Clinical Project Manager

작업 내용

RESPONSIBILITIES:

1.Responsible for planning, coordinating, and leading clinical.

2.Oversee the project resources, budget, progress, and compliance with regulations and international standards.

3.Communicate with stakeholders, train and evaluate staff, select and coordinate with vendors, and ensure the safety of patients and the quality of data.

4.Lead the cross-functional project team and deliver the project on time and on-budget.

MINIMUM QUALIFICATIONS | EDUCATION/EXPERIENCE:

• Master’s degree in Life Science/ Molecular Biology/ Biotechnology, or equivalent combination of education and experience.

• Strong written and oral communication, and technical writing skills in both English and Chinese.

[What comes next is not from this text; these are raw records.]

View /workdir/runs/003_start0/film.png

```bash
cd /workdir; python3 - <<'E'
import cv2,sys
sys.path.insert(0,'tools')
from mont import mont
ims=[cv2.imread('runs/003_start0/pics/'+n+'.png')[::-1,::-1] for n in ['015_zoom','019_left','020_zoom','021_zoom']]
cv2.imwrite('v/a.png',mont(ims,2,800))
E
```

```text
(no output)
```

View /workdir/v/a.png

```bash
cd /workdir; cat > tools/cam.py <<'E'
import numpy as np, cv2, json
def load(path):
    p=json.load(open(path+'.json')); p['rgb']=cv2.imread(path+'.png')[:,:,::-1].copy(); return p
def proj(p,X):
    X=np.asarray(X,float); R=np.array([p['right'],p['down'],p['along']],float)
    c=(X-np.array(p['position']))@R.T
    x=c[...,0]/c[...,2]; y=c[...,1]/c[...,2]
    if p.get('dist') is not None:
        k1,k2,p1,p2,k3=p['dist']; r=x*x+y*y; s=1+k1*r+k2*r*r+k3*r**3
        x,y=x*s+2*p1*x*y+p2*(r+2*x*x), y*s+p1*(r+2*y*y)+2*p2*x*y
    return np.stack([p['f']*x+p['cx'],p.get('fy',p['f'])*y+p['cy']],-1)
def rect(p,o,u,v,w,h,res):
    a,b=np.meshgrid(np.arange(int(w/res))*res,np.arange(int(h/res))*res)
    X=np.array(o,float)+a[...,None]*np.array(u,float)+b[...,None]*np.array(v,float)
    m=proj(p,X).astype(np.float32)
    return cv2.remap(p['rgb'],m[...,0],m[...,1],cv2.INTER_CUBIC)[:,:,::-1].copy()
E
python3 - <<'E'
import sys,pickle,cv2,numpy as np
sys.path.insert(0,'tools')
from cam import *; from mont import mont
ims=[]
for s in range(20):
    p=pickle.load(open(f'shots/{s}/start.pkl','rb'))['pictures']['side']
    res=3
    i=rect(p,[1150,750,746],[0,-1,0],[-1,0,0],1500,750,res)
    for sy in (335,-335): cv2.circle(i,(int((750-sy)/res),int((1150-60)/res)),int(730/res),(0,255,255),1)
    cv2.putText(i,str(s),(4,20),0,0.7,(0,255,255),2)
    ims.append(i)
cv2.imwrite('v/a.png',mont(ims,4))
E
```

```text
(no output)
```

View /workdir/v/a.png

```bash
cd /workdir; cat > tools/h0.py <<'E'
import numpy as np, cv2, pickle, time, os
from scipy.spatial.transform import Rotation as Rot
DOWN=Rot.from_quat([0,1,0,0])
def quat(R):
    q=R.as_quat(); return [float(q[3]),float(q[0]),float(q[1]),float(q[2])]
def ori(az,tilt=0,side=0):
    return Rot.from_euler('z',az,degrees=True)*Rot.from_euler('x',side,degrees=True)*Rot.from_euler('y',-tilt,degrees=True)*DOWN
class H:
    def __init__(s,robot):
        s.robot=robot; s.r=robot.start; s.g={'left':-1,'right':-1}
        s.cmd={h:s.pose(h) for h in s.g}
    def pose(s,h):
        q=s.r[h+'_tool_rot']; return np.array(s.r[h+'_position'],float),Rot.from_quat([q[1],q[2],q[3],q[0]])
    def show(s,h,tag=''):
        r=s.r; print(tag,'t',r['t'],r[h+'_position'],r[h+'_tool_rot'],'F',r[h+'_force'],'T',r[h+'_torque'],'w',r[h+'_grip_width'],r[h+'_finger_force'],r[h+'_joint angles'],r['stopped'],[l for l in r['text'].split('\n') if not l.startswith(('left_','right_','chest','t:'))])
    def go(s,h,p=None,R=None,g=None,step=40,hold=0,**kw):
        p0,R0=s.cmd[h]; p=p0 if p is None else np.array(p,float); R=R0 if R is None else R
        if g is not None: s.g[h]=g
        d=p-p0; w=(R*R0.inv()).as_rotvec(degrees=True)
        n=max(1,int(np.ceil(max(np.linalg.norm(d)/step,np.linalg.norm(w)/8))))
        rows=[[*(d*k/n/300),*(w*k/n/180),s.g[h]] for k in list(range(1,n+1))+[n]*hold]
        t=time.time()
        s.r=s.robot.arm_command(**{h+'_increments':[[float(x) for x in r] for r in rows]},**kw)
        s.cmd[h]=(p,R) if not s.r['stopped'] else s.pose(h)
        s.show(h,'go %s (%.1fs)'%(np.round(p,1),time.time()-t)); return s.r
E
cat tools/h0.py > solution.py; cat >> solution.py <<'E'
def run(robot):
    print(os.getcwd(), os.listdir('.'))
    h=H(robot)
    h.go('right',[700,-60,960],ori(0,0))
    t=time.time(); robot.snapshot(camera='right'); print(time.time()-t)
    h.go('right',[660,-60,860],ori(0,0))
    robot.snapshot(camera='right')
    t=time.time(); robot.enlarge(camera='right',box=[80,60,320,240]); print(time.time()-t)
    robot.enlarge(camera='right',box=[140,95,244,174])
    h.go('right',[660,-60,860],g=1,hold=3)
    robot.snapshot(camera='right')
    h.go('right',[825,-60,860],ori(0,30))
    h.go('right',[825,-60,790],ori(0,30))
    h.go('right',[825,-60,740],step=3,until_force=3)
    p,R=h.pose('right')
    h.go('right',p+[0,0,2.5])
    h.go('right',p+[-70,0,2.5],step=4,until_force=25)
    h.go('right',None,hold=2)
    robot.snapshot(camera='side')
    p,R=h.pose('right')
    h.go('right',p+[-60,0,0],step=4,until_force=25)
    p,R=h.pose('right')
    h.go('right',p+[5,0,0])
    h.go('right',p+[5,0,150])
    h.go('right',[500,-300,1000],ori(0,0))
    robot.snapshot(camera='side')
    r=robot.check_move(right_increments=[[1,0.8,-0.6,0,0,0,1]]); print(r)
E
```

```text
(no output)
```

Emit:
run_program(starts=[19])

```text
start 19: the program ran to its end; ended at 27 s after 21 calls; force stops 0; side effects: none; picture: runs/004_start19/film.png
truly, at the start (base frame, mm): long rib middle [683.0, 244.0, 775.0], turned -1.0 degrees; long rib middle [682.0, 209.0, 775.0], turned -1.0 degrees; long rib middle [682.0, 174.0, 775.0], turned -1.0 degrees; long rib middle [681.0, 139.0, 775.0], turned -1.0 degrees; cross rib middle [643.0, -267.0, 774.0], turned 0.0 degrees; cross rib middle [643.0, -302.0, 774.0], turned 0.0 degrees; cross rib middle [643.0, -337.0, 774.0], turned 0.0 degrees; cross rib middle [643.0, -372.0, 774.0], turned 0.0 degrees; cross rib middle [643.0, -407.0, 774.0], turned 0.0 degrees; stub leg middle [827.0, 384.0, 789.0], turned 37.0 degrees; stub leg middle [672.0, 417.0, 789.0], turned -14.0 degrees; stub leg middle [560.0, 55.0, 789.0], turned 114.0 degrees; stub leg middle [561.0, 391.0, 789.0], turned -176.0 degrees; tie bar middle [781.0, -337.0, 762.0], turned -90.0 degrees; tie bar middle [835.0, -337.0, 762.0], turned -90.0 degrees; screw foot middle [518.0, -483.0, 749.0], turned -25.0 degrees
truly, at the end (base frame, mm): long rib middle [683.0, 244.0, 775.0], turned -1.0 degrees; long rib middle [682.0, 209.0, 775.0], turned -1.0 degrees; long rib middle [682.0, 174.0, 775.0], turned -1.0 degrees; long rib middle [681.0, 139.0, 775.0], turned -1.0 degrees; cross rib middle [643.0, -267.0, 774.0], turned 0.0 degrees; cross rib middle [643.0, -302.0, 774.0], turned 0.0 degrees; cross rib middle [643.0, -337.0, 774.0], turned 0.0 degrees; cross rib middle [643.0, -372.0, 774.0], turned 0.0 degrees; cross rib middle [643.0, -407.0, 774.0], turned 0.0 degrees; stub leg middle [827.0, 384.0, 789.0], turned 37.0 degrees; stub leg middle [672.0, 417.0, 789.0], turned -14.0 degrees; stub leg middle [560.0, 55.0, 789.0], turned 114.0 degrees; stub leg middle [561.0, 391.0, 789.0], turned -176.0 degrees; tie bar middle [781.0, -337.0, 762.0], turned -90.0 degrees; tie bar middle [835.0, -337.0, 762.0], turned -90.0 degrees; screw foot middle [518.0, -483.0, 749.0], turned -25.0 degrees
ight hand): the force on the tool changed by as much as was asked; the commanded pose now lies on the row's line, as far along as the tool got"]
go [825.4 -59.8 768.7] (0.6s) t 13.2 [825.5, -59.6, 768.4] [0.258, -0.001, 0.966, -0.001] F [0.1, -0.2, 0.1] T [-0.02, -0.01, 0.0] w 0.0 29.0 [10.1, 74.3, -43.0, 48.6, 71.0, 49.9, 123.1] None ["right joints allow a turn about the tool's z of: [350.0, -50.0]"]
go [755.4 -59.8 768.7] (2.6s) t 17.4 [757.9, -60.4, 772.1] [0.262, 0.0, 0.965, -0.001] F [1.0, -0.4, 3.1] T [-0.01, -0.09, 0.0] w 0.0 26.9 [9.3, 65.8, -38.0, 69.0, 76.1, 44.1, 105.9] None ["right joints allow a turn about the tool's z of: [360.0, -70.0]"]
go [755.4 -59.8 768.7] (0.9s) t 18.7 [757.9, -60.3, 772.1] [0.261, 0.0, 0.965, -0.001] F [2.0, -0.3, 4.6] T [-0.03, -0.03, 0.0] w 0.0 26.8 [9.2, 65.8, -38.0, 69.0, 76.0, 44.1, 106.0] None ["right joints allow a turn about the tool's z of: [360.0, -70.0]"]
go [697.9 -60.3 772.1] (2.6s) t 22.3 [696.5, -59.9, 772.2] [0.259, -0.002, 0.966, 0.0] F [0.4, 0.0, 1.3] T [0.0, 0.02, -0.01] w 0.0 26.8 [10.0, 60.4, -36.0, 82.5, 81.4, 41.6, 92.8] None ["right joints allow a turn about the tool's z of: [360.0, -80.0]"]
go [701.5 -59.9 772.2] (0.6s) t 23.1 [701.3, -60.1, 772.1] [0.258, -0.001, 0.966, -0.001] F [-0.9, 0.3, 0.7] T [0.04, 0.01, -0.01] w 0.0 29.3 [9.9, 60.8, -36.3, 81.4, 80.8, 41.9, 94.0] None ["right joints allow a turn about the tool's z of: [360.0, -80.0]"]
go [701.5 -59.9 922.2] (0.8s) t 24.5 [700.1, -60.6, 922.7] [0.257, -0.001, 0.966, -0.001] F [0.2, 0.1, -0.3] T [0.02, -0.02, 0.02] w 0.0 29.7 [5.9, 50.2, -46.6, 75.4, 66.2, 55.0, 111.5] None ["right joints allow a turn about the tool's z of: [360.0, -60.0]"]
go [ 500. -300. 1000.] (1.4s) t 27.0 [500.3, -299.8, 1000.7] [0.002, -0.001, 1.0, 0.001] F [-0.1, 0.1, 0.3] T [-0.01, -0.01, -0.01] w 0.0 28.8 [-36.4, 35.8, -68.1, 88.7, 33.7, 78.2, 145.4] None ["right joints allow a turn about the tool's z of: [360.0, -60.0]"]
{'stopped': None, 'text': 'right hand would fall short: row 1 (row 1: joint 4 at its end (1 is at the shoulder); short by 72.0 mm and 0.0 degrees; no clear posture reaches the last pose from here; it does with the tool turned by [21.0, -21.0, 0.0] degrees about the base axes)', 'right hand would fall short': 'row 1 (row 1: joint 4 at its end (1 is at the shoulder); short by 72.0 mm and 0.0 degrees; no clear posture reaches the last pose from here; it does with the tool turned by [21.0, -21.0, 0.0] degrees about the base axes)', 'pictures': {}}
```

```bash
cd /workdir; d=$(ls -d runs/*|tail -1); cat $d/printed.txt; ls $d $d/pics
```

• At least 5 years or more of direct experience in a clinical research function in a regulated environment (medical devices/pharmaceutical industry).

PREFERRED QUALIFICATIONS:

This is a role which is well suited for a talented, self-motivated individual, detail-oriented, and eager to collaborate, and ready to join a new clinical operation team at our firm.

˙ Ability to build effective relationships with internal and external trial partners.

˙ Ability to provide advice and support to trial investigator and staff where needed.

˙ Superior problem solving, ability to manage and prioritize workload effectively.

˙ Knowledge of the pharmaceutical or IVD industry, terminology, and practices.

Knowledge of TFDA regulations and their practical implementation. Experiences in global studies is a plus.